Within India, the only CF indicator evaluated in both the 2005–2006 and the 2015–2016 national surveys was the percent of children aged 6–8 months receiving solid or semi-solid food and breastmilk [19, 20]. The percent of children who received solid or semi-solid food and breastmilk decreased by 10%, despite data that showed the breastfeeding indicators substantially increased during this period (Table 1) [19, 20]. While the reasons for this decrease are not clear, CF programs and policies should be strengthened as part of infant and young child nutrition (IYCN) programs.

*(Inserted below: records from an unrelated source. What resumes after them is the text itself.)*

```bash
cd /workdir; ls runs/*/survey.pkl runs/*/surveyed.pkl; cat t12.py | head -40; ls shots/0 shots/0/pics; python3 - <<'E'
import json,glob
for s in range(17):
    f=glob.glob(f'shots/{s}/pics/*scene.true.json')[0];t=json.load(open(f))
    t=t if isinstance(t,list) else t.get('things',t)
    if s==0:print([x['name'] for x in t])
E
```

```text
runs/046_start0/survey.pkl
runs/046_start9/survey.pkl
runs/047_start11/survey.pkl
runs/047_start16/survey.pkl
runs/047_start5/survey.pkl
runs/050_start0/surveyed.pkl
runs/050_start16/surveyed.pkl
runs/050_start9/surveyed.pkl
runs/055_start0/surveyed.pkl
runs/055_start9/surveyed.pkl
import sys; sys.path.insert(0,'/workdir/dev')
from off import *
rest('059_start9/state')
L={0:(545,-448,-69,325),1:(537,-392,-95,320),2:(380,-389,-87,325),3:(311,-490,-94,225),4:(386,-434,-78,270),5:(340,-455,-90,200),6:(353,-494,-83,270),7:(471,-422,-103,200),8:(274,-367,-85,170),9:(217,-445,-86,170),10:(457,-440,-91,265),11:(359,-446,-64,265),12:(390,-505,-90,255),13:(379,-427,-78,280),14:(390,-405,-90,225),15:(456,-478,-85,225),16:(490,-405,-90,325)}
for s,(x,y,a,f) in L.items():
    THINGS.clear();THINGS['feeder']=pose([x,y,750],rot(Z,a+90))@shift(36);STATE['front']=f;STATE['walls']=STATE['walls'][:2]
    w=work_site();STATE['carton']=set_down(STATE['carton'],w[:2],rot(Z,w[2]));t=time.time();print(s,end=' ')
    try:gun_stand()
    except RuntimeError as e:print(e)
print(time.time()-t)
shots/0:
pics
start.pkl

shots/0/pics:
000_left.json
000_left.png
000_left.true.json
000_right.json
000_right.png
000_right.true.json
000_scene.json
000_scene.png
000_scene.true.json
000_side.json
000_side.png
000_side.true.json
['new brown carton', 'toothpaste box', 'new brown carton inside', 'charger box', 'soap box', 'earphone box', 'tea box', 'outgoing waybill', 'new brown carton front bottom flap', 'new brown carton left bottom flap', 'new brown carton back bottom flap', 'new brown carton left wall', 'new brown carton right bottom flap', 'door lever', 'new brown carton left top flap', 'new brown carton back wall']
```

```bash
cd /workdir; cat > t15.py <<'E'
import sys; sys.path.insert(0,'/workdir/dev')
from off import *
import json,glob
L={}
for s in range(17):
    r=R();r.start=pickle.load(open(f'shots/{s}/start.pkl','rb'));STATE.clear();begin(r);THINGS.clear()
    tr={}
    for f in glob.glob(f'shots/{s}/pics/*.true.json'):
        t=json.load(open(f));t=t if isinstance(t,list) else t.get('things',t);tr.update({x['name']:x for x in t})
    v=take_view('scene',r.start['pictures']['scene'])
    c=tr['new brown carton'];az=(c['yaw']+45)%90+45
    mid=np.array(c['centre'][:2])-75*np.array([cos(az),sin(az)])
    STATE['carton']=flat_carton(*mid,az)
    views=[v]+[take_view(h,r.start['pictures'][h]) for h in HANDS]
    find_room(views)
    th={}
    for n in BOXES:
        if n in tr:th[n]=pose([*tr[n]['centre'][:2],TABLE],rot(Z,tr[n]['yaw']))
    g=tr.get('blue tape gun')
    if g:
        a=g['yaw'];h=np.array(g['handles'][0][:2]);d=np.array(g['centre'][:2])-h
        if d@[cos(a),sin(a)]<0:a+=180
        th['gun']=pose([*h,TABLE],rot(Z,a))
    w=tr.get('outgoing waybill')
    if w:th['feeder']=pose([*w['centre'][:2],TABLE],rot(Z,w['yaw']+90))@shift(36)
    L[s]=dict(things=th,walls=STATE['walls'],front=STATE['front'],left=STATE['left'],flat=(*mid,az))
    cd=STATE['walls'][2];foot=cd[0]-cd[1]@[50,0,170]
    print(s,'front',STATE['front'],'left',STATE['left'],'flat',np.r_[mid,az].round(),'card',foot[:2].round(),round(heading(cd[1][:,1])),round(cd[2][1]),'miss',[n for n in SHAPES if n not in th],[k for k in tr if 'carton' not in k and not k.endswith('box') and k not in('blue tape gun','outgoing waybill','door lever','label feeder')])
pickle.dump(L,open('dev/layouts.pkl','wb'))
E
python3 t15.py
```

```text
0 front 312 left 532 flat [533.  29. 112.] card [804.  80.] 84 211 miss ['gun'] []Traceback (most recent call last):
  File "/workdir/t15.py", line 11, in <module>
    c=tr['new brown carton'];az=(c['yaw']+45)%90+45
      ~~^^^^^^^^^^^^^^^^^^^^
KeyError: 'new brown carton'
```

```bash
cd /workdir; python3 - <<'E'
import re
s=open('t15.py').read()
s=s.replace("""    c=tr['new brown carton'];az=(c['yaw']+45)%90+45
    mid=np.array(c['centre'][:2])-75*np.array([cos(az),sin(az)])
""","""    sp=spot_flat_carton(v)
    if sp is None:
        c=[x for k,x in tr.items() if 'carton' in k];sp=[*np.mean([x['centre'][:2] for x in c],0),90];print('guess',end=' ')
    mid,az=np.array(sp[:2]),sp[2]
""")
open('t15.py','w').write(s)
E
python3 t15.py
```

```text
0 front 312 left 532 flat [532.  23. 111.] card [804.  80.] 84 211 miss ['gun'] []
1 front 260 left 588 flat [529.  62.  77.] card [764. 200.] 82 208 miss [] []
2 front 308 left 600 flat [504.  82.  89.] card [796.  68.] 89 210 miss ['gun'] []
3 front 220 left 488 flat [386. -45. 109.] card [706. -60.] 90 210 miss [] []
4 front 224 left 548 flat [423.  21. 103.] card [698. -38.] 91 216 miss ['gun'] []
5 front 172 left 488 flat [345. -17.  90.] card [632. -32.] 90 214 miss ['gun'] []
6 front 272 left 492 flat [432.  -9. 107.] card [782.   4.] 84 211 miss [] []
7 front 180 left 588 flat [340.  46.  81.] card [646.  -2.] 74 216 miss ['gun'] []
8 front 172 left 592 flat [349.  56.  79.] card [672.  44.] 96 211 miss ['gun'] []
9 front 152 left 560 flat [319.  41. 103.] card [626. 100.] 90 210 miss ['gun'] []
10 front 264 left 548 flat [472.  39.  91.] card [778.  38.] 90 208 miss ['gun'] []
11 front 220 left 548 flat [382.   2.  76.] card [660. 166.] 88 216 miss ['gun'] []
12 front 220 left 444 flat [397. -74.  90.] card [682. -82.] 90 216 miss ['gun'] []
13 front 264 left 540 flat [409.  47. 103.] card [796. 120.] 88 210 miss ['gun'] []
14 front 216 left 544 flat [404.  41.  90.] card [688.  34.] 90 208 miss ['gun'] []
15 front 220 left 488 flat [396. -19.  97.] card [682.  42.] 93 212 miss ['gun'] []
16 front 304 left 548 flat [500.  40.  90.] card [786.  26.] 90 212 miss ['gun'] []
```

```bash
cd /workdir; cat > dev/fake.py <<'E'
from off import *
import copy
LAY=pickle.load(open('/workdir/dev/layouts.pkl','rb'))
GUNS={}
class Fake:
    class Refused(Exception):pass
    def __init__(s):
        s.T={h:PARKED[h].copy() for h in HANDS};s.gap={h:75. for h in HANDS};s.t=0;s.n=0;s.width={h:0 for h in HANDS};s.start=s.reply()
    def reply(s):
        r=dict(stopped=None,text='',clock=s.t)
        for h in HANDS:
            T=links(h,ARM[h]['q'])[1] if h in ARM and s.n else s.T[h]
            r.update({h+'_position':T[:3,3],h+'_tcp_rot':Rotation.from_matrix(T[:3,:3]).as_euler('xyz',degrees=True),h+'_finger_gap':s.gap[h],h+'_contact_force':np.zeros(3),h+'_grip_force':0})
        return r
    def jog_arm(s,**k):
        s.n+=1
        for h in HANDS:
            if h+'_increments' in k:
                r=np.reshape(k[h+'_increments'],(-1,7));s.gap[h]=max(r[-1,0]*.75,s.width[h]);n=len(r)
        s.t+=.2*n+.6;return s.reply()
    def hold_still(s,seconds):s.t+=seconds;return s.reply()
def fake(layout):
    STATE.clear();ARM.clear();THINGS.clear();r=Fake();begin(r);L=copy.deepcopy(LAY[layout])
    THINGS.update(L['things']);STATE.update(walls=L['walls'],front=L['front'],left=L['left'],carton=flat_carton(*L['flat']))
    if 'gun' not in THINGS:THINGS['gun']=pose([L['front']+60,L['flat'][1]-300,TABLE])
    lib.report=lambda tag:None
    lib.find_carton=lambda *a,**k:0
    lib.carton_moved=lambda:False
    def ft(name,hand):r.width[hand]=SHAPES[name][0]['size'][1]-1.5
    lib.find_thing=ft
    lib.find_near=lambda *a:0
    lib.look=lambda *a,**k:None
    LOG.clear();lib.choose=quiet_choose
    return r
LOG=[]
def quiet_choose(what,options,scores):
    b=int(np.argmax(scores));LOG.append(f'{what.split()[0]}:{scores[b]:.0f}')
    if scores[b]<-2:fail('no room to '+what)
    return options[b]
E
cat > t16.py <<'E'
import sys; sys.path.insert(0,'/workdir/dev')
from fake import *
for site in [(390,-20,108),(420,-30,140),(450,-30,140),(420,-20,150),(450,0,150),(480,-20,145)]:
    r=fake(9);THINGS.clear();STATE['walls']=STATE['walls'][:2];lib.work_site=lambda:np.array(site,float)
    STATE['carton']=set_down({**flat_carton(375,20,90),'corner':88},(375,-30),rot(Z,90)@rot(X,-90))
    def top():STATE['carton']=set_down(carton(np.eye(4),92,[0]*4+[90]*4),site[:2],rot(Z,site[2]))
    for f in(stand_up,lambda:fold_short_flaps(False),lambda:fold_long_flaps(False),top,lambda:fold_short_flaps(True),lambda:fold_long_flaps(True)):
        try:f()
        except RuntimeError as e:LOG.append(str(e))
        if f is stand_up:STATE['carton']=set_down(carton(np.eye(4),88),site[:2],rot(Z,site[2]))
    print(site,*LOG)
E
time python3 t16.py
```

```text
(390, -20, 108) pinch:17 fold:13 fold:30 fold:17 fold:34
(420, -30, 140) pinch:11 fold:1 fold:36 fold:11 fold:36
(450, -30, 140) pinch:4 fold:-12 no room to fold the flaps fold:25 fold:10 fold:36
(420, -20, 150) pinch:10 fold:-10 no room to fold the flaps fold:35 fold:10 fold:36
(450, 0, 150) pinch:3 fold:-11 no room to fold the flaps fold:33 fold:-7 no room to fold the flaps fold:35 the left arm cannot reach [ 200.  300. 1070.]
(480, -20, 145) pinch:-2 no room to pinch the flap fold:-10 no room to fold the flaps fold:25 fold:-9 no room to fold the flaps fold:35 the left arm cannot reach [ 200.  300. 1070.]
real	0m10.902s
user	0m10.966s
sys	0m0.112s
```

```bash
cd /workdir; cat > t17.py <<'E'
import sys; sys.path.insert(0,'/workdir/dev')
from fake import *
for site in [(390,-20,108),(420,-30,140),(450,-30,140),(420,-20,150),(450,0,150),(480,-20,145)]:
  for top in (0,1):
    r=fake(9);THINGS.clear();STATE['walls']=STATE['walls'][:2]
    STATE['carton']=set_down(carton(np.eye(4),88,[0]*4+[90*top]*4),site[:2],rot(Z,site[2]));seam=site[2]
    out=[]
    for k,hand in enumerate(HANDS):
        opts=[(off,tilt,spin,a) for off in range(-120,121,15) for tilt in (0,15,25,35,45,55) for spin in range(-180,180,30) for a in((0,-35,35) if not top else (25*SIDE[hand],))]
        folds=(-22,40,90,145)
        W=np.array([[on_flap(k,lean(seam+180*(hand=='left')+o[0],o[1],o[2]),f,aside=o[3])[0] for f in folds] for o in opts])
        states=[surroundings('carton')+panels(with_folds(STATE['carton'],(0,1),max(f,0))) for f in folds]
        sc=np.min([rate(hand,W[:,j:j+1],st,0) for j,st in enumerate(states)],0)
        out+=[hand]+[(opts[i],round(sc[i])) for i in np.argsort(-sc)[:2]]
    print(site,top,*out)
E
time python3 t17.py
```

Accompanying the nutrition transition, multinational beverage companies and their products are more accessible worldwide [34]. Global data on child beverage consumption is extremely limited, especially among children under 2 years old. Most of the literature is specific to the United States and results from the Feeding Infants and Toddlers Study [35]. From the Feeding Infants and Toddlers Study data, Kay et al. [35] found that breastmilk and formula were the top 2 beverages consumed among children younger than 12 months, and as expected, cow’s milk consumption continued to increase as children aged. Children older than 12 months had an average 100% juice consumption of 8 ounces per day, almost twice the recommended amount [35, 36].
Beverage data are limited within India as well. An analysis of the 2005–2006 Indian National Family Health Survey showed that nearly 10% of children (ages 6–59 months) had not consumed any water in the last 24 h [37]. Of those children, over 50% reported not drinking any beverages, while a quarter reported drinking 2 or more beverages such as tea, coffee, or juice. Children over 2 years old were more likely to consume non-milk beverages compared to younger children. The authors found in settings where water is scarce, sugar-sweetened beverages, such as juice or soda, are more widely consumed among younger children [37]. More global data on beverage consumption during early childhood are needed to track sugar-sweetened beverage consumption and its impact on growth throughout early childhood.